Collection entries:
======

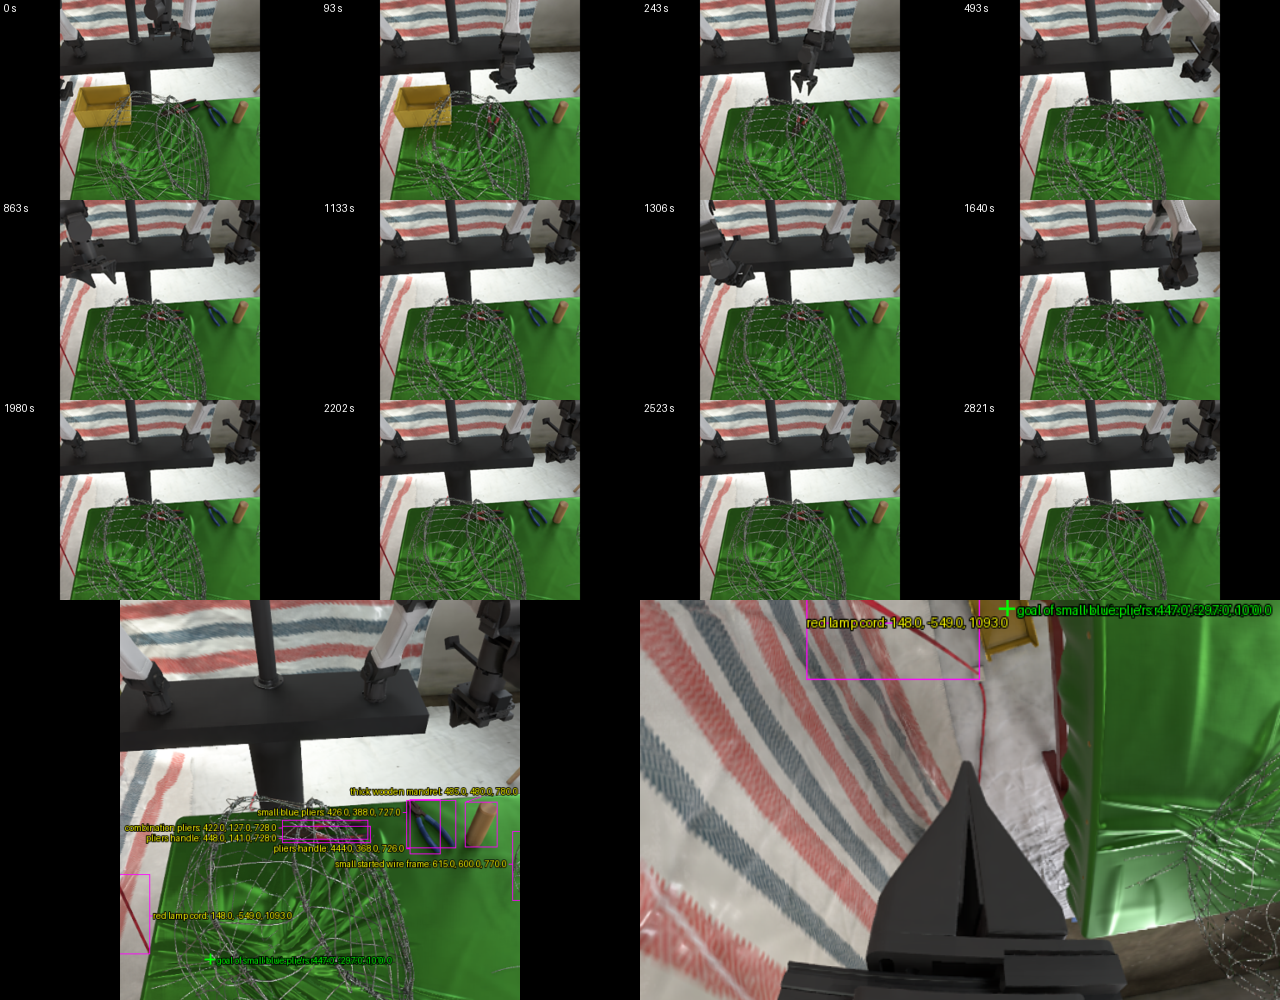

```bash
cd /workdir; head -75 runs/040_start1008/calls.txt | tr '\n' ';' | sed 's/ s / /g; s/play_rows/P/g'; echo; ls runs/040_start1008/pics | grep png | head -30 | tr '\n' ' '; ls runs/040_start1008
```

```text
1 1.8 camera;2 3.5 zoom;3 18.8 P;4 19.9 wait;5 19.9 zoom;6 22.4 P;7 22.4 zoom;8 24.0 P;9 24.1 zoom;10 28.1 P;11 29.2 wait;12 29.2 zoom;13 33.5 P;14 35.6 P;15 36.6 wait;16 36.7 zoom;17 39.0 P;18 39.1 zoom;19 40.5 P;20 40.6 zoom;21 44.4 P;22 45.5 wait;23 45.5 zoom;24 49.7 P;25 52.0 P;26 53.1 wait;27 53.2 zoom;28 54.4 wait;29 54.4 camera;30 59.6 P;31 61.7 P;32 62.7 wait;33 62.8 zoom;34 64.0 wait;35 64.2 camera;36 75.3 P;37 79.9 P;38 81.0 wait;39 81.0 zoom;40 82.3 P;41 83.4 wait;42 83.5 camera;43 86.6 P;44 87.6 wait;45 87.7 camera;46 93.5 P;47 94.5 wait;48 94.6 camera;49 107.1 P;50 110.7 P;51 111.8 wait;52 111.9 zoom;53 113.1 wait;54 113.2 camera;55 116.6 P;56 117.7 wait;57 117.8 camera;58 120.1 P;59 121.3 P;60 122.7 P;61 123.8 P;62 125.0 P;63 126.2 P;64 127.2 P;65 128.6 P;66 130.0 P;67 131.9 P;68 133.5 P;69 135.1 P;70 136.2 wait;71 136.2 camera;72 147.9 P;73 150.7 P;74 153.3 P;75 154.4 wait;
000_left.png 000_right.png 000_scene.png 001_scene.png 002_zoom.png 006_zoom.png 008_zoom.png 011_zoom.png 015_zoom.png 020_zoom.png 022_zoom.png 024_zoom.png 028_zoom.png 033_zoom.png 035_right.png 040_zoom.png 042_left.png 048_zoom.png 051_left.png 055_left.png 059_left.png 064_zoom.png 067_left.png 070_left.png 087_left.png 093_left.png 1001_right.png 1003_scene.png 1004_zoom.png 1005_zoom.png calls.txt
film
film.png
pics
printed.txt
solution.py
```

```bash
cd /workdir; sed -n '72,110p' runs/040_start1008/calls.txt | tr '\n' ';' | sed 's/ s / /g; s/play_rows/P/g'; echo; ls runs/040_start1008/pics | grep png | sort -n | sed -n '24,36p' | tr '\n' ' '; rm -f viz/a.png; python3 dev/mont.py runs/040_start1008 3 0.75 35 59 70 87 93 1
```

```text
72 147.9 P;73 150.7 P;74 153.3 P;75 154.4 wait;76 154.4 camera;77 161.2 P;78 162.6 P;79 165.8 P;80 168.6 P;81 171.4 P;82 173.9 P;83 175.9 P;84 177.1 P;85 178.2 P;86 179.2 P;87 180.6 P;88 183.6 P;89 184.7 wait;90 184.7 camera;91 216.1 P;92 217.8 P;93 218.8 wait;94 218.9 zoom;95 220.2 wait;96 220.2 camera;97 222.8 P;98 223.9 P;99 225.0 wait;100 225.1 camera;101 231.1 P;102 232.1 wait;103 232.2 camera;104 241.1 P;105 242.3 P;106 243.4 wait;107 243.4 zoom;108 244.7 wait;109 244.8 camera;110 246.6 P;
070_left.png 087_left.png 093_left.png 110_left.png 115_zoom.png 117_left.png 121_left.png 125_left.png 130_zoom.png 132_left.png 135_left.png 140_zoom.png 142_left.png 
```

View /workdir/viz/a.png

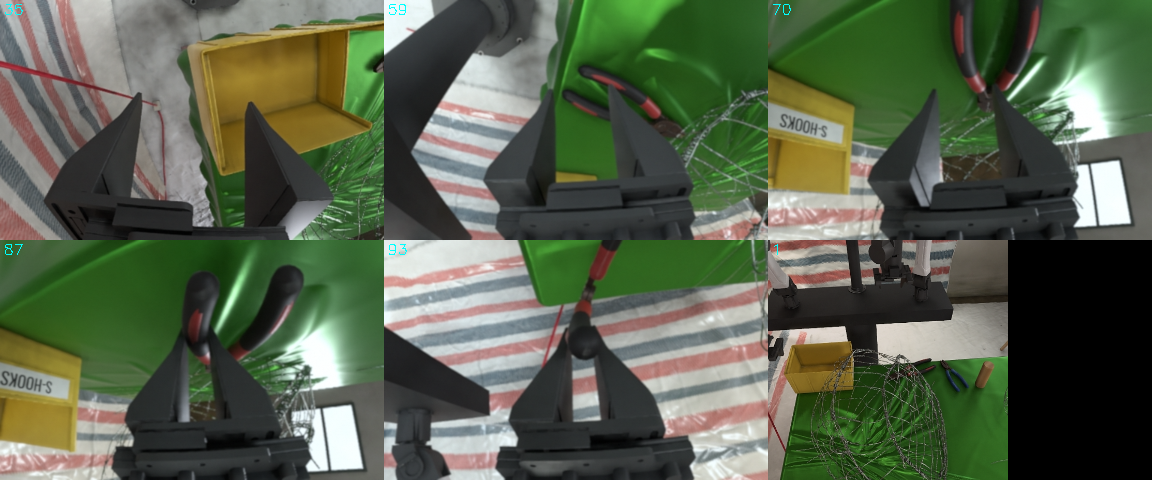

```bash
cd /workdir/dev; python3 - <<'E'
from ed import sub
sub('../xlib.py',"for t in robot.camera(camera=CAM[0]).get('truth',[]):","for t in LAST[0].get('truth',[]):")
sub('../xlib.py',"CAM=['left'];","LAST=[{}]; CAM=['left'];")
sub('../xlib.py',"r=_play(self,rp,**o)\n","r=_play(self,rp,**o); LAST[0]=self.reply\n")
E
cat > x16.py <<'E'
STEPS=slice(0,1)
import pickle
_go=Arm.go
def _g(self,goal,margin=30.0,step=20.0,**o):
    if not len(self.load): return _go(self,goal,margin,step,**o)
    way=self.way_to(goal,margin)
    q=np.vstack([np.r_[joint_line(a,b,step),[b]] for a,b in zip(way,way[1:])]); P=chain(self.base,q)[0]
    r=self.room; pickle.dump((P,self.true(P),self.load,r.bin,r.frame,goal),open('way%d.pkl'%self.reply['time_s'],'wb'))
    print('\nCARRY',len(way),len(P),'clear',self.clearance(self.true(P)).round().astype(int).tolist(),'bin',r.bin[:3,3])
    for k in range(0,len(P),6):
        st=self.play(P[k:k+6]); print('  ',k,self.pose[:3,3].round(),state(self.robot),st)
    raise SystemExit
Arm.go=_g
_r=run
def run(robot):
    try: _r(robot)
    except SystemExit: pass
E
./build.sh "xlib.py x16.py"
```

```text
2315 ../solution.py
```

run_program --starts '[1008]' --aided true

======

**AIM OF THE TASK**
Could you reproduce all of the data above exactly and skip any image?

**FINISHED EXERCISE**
```bash
cd /workdir; head -75 runs/040_start1008/calls.txt | tr '\n' ';' | sed 's/ s / /g; s/play_rows/P/g'; echo; ls runs/040_start1008/pics | grep png | head -30 | tr '\n' ' '; ls runs/040_start1008
```

```text
1 1.8 camera;2 3.5 zoom;3 18.8 P;4 19.9 wait;5 19.9 zoom;6 22.4 P;7 22.4 zoom;8 24.0 P;9 24.1 zoom;10 28.1 P;11 29.2 wait;12 29.2 zoom;13 33.5 P;14 35.6 P;15 36.6 wait;16 36.7 zoom;17 39.0 P;18 39.1 zoom;19 40.5 P;20 40.6 zoom;21 44.4 P;22 45.5 wait;23 45.5 zoom;24 49.7 P;25 52.0 P;26 53.1 wait;27 53.2 zoom;28 54.4 wait;29 54.4 camera;30 59.6 P;31 61.7 P;32 62.7 wait;33 62.8 zoom;34 64.0 wait;35 64.2 camera;36 75.3 P;37 79.9 P;38 81.0 wait;39 81.0 zoom;40 82.3 P;41 83.4 wait;42 83.5 camera;43 86.6 P;44 87.6 wait;45 87.7 camera;46 93.5 P;47 94.5 wait;48 94.6 camera;49 107.1 P;50 110.7 P;51 111.8 wait;52 111.9 zoom;53 113.1 wait;54 113.2 camera;55 116.6 P;56 117.7 wait;57 117.8 camera;58 120.1 P;59 121.3 P;60 122.7 P;61 123.8 P;62 125.0 P;63 126.2 P;64 127.2 P;65 128.6 P;66 130.0 P;67 131.9 P;68 133.5 P;69 135.1 P;70 136.2 wait;71 136.2 camera;72 147.9 P;73 150.7 P;74 153.3 P;75 154.4 wait;
000_left.png 000_right.png 000_scene.png 001_scene.png 002_zoom.png 006_zoom.png 008_zoom.png 011_zoom.png 015_zoom.png 020_zoom.png 022_zoom.png 024_zoom.png 028_zoom.png 033_zoom.png 035_right.png 040_zoom.png 042_left.png 048_zoom.png 051_left.png 055_left.png 059_left.png 064_zoom.png 067_left.png 070_left.png 087_left.png 093_left.png 1001_right.png 1003_scene.png 1004_zoom.png 1005_zoom.png calls.txt
film
film.png
pics
printed.txt
solution.py
```

```bash
cd /workdir; sed -n '72,110p' runs/040_start1008/calls.txt | tr '\n' ';' | sed 's/ s / /g; s/play_rows/P/g'; echo; ls runs/040_start1008/pics | grep png | sort -n | sed -n '24,36p' | tr '\n' ' '; rm -f viz/a.png; python3 dev/mont.py runs/040_start1008 3 0.75 35 59 70 87 93 1
```

```text
72 147.9 P;73 150.7 P;74 153.3 P;75 154.4 wait;76 154.4 camera;77 161.2 P;78 162.6 P;79 165.8 P;80 168.6 P;81 171.4 P;82 173.9 P;83 175.9 P;84 177.1 P;85 178.2 P;86 179.2 P;87 180.6 P;88 183.6 P;89 184.7 wait;90 184.7 camera;91 216.1 P;92 217.8 P;93 218.8 wait;94 218.9 zoom;95 220.2 wait;96 220.2 camera;97 222.8 P;98 223.9 P;99 225.0 wait;100 225.1 camera;101 231.1 P;102 232.1 wait;103 232.2 camera;104 241.1 P;105 242.3 P;106 243.4 wait;107 243.4 zoom;108 244.7 wait;109 244.8 camera;110 246.6 P;
070_left.png 087_left.png 093_left.png 110_left.png 115_zoom.png 117_left.png 121_left.png 125_left.png 130_zoom.png 132_left.png 135_left.png 140_zoom.png 142_left.png 
```

View /workdir/viz/a.png


```bash
cd /workdir/dev; python3 - <<'E'
from ed import sub
sub('../xlib.py',"for t in robot.camera(camera=CAM[0]).get('truth',[]):","for t in LAST[0].get('truth',[]):")
sub('../xlib.py',"CAM=['left'];","LAST=[{}]; CAM=['left'];")
sub('../xlib.py',"r=_play(self,rp,**o)\n","r=_play(self,rp,**o); LAST[0]=self.reply\n")
E
cat > x16.py <<'E'
STEPS=slice(0,1)
import pickle
_go=Arm.go
def _g(self,goal,margin=30.0,step=20.0,**o):
    if not len(self.load): return _go(self,goal,margin,step,**o)
    way=self.way_to(goal,margin)
    q=np.vstack([np.r_[joint_line(a,b,step),[b]] for a,b in zip(way,way[1:])]); P=chain(self.base,q)[0]
    r=self.room; pickle.dump((P,self.true(P),self.load,r.bin,r.frame,goal),open('way%d.pkl'%self.reply['time_s'],'wb'))
    print('\nCARRY',len(way),len(P),'clear',self.clearance(self.true(P)).round().astype(int).tolist(),'bin',r.bin[:3,3])
    for k in range(0,len(P),6):
        st=self.play(P[k:k+6]); print('  ',k,self.pose[:3,3].round(),state(self.robot),st)
    raise SystemExit
Arm.go=_g
_r=run
def run(robot):
    try: _r(robot)
    except SystemExit: pass
E
./build.sh "xlib.py x16.py"
```

```text
2315 ../solution.py
```

run_program --starts '[1008]' --aided true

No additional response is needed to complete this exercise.